Open RaulTrombin opened this issue 1 year ago • 3 comments

Issue: can't map buttons using d-pad (axis 6 & 7); image

Tryng to set 8BitDO controller; Details: OS: Linux ThinkPad-T495 6.5.0-17-generic #17~22.04.1-Ubuntu SMP PREEMPT_DYNAMIC Tue Jan 16 14:32:32 UTC 2 x86_64 x86_64 x86_64 GNU/Linux Controller: 8Bitdo SN30 Pro (Vendor: 2dc8 Product: 6101) *power on D-mode ( B + Start ), pair with Ubuntu as normal. *X-mode doesn't work properly

RaulTrombin avatar Feb 08 '24 12:02 RaulTrombin

Just to get the problem more clearly, you're in a situation where two of your joystick buttons are interpreted as axes by the Gamepad API, right?

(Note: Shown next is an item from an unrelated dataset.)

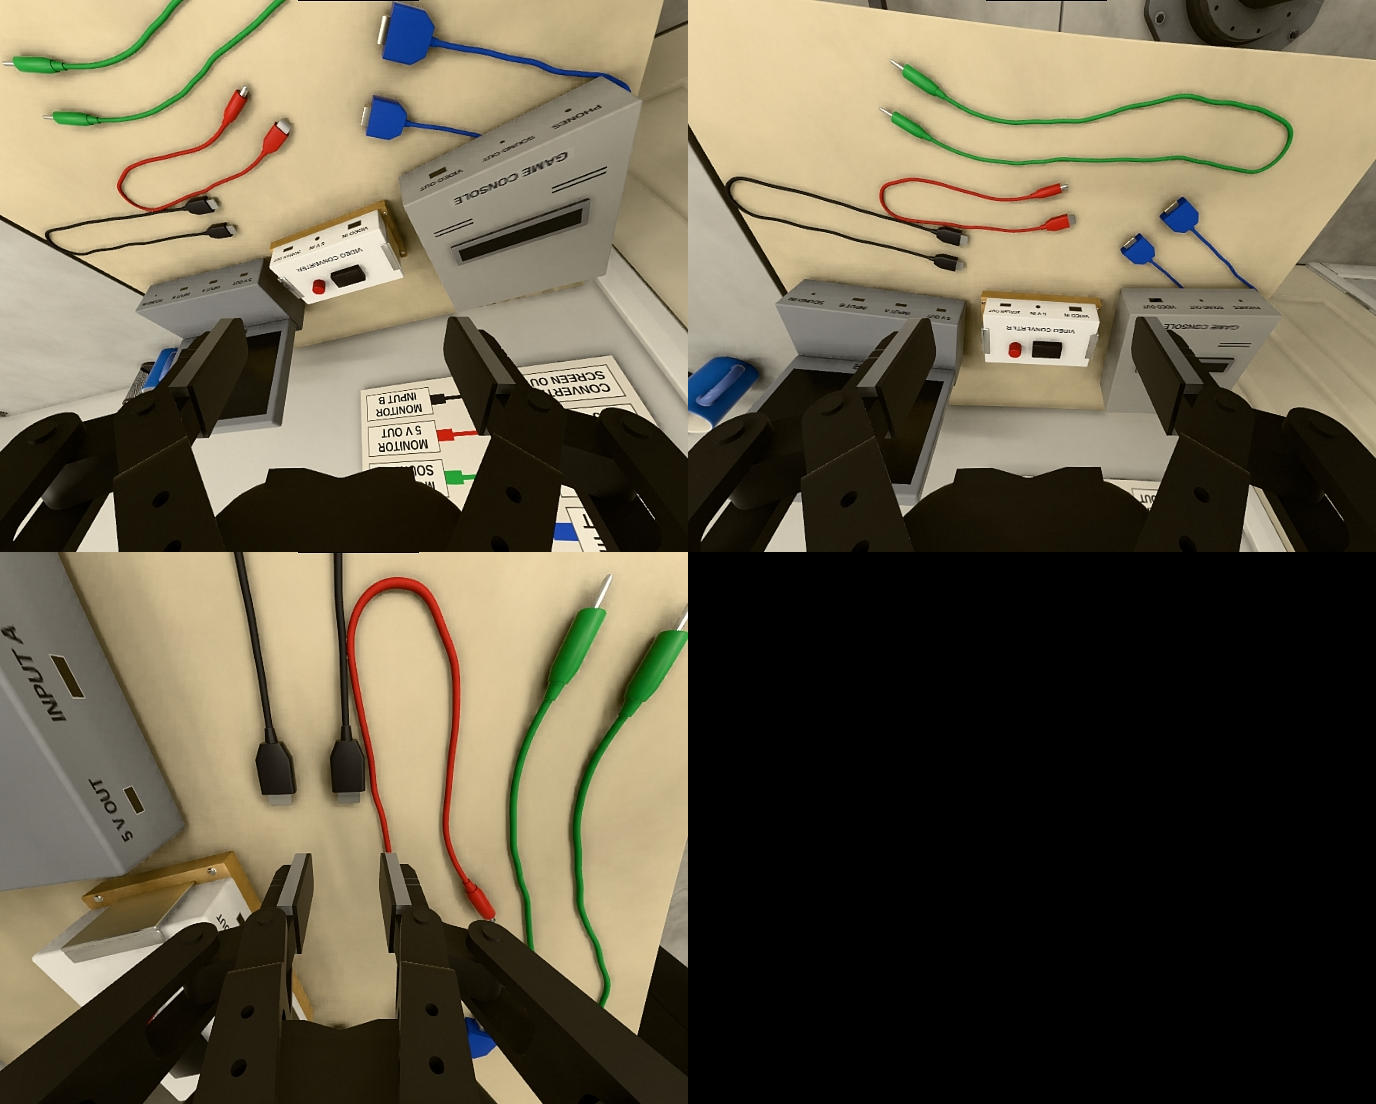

This is indeed something we should support at some points, specially because this can be the case for buttons that are analogic, and so have a floating range (instead of a boolean value).

rafaellehmkuhl avatar Feb 08 '24 13:02 rafaellehmkuhl

The simplest approach I can think of for this would be allowing each axis to be configured as a function that triggers when the axis moves above or below a given threshold.

More advanced ideas could allow:

  • supporting some form of automated hysteresis/debouncing
  • user-selectable length of time in a particular value region before triggering the associated function
  • assigning a variable-length list of functions to specific value ranges
    • e.g. for multi-position sliders and knobs that aren't spring-loaded
  • passing the axis value directly to some kind of Action
    • relevant to #644, but focused more on general functionalities rather than specifically motion control axes
    • likely with some kind of scaling and offset options as "calibration"
      • relevant to #616
    • would be helpful for making full use of #826
    • this should maybe be its own issue, but raising it here since the features are related

ES-Alexander avatar Apr 08 '24 09:04 ES-Alexander

#1658 could provide a workaround for situations like this, with a bonus of relatively advanced functionality options at the cost of currently accessing those through a reasonably complex set of interface operations.